Un e-mail court le dimanche soir annonçant les temps forts de la semaine, envoyé à 800 anciens clients, ramène généralement plus de couverts qu'un mois de publicité à budget équivalent. Le SMS, réservé aux annonces à forte valeur et limité à un envoi mensuel, affiche des taux de lecture supérieurs à 90 %. Respectez la LPD suisse : consentement explicite et désinscription en un clic.
Conclusion
Remplir une salle en semaine n'a rien d'un coup de chance : c'est un système. Une fiche Google impeccable pour être trouvé, un site qui transforme la visite en réservation, un rituel hebdomadaire qui donne une raison de sortir, une communication calée sur les bons jours et une base clients entretenue. Chacun de ces leviers pris isolément déplace quelques couverts. Assemblés, ils changent la rentabilité d'un établissement.

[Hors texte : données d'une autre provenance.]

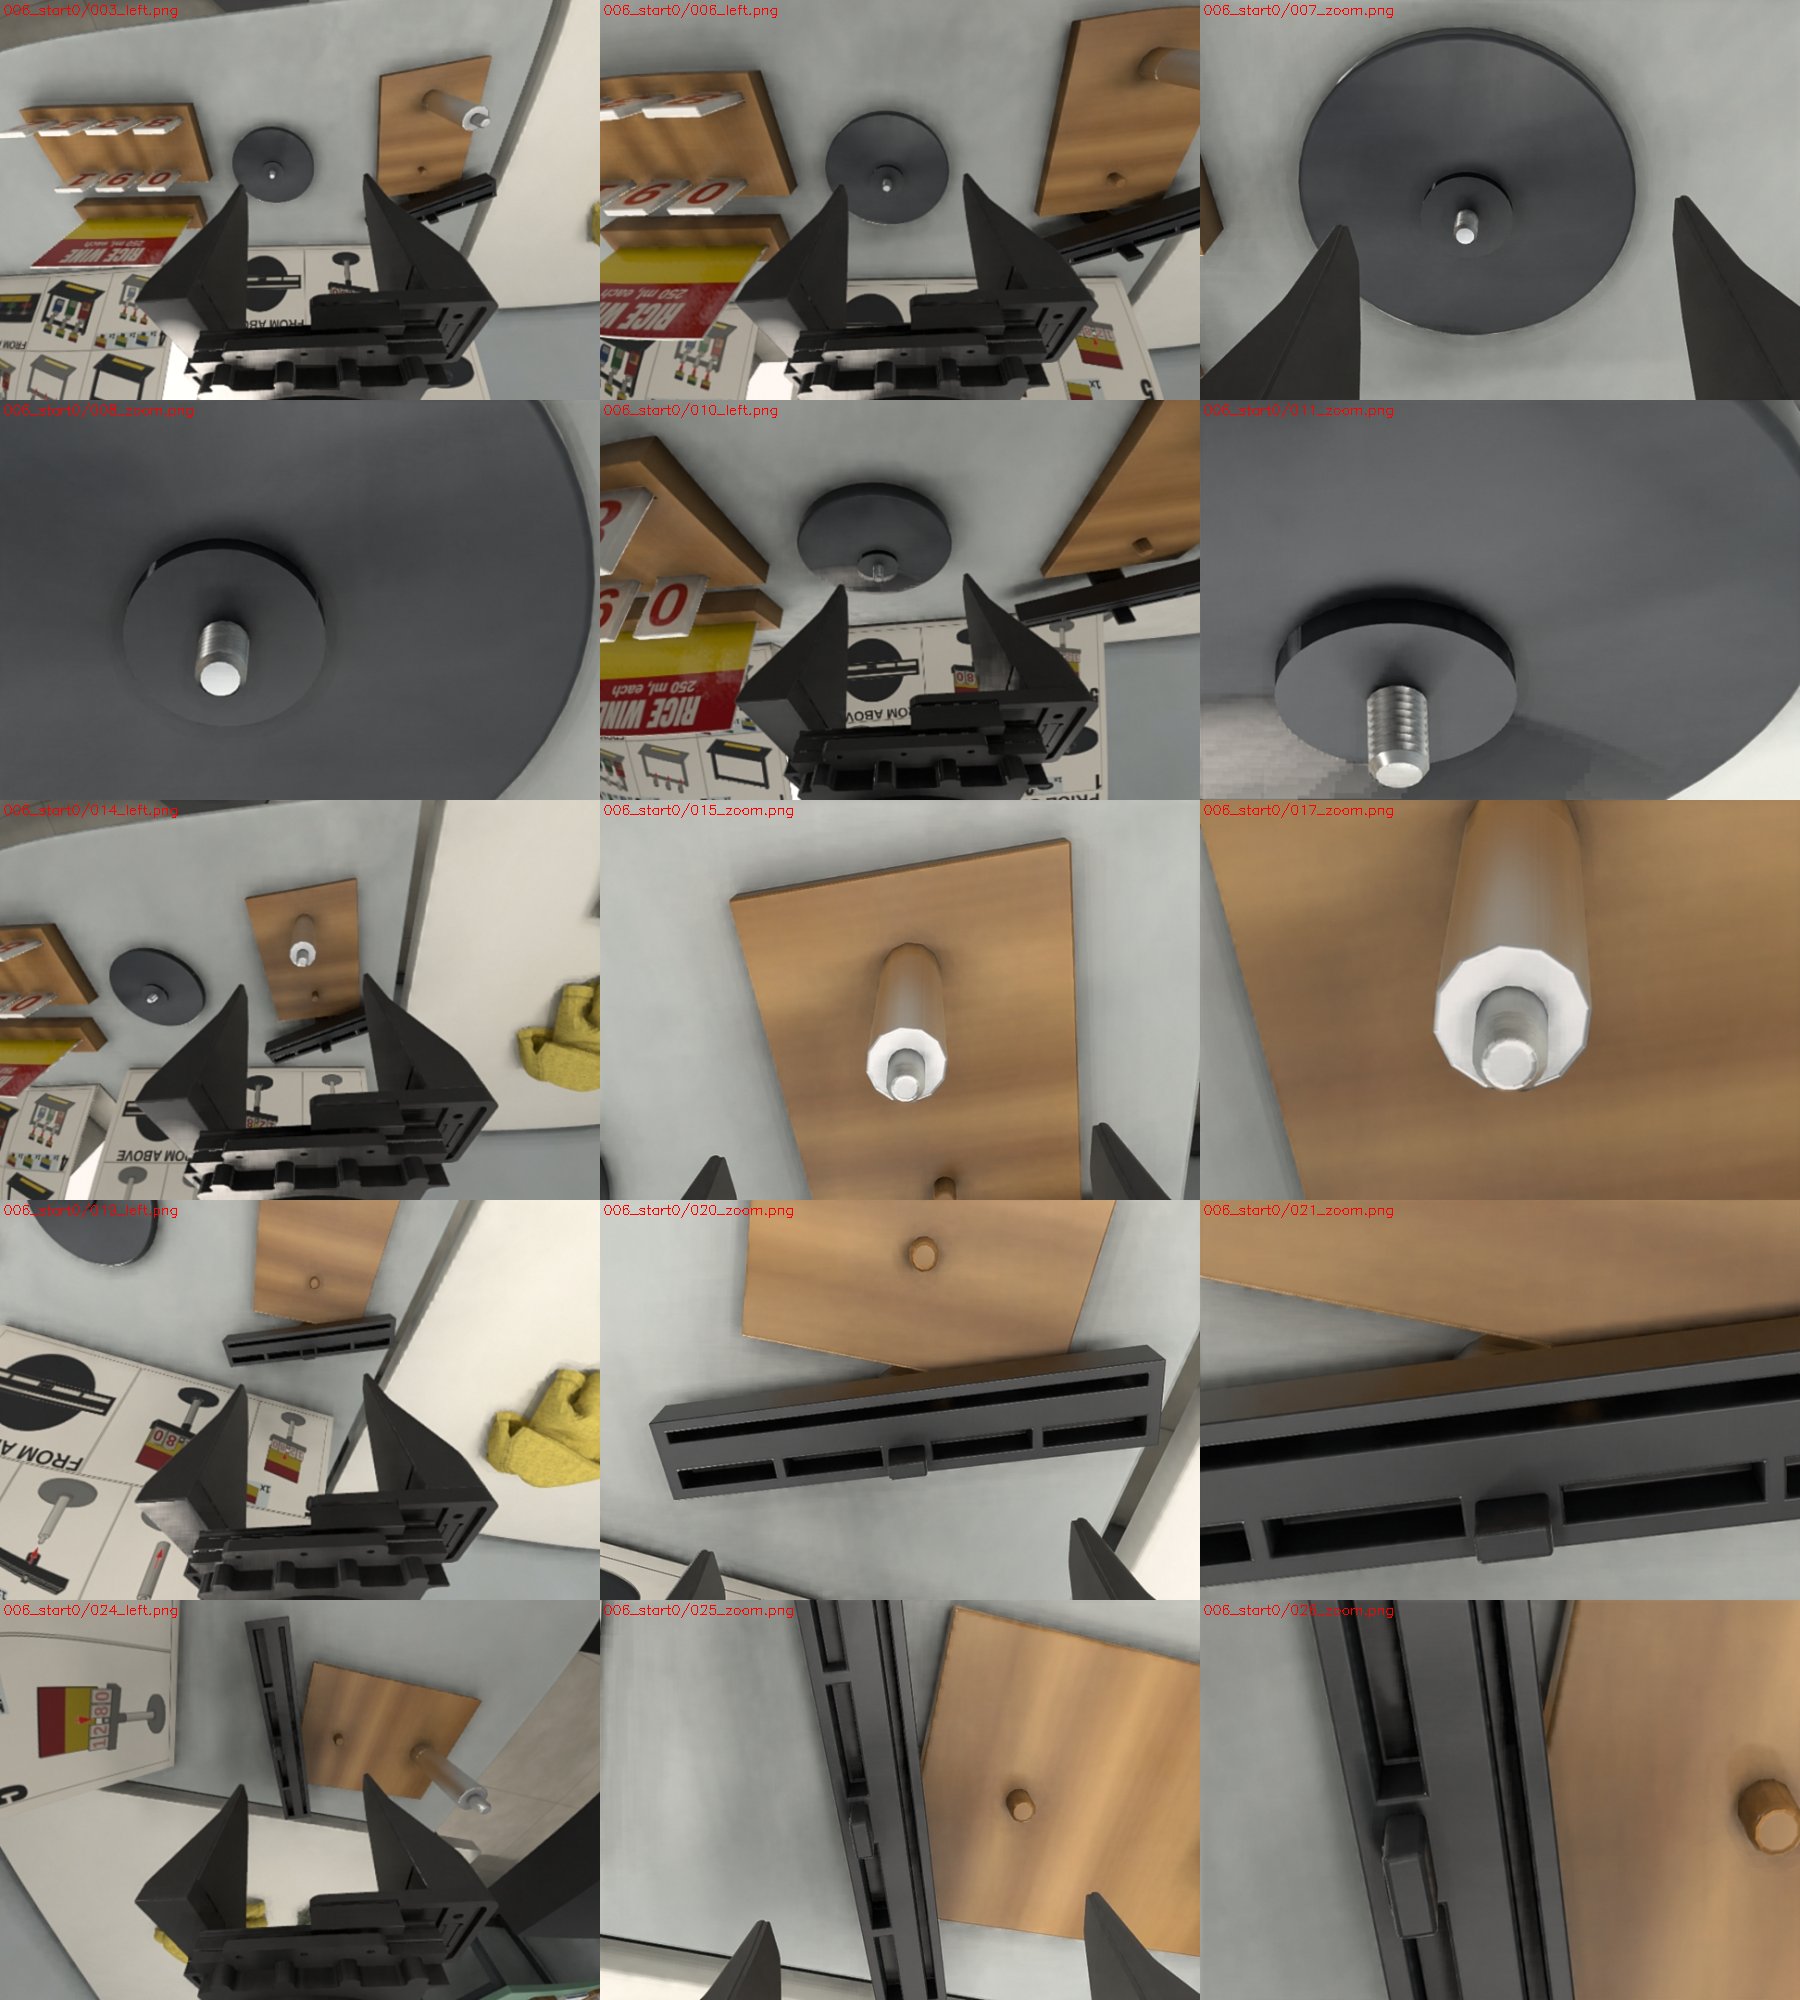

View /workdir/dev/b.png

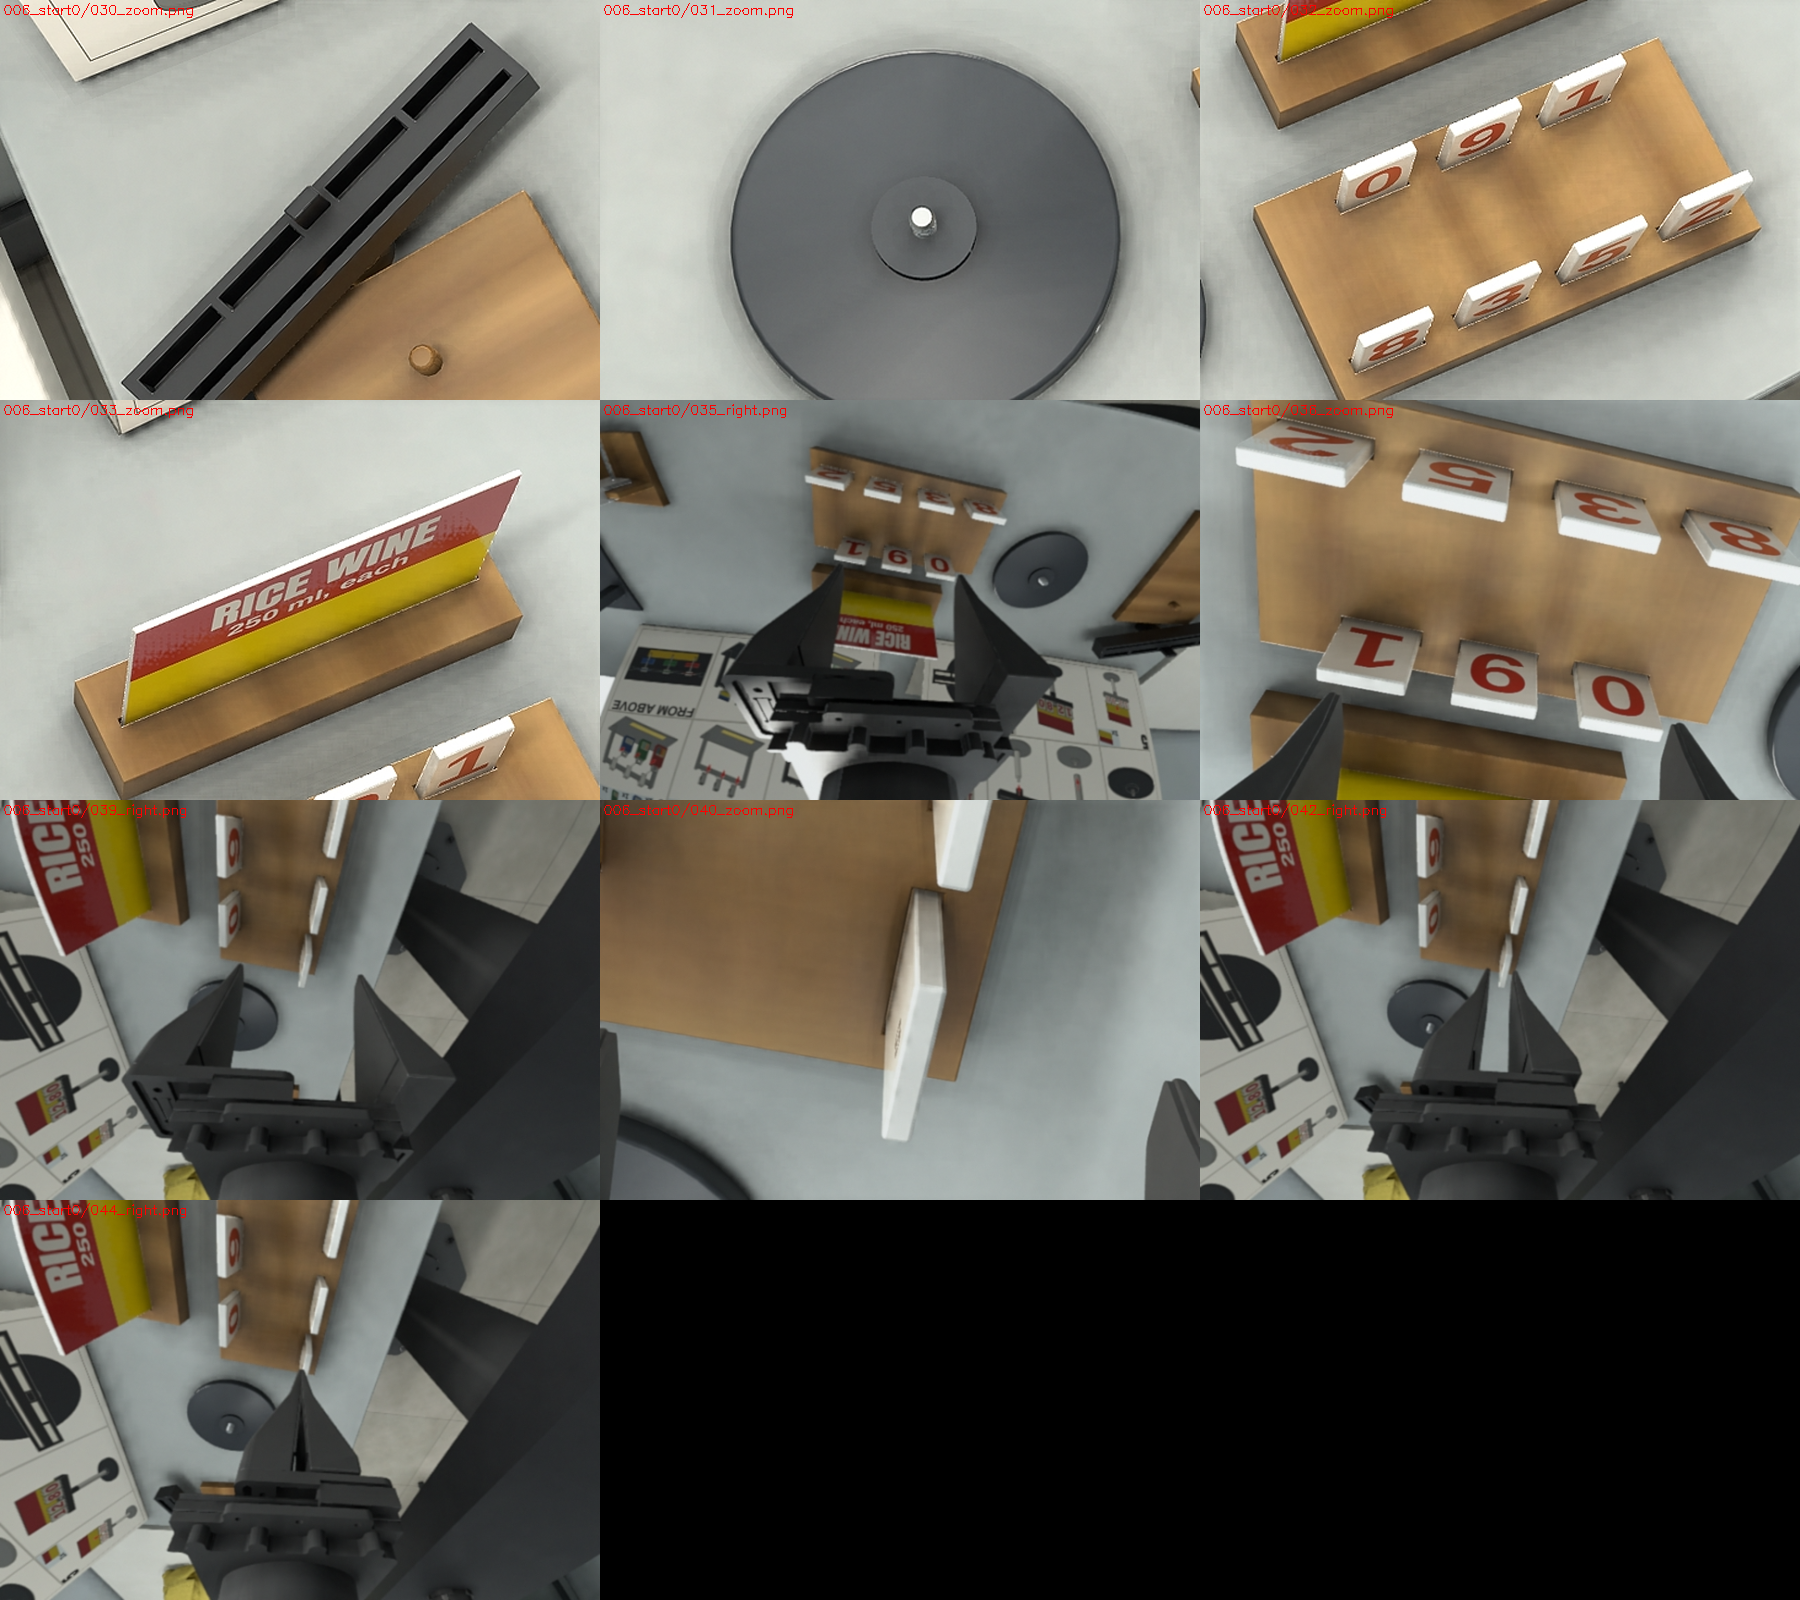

Commencez par le maillon le plus faible. Si vos clients ne vous trouvent pas, travaillez Google. S'ils vous trouvent mais ne réservent pas, votre site est en cause. S'ils viennent une fois sans revenir, c'est votre base clients qu'il faut construire. Un chantier à la fois, tenu trois mois : c'est ainsi qu'un mardi soir se remplit durablement.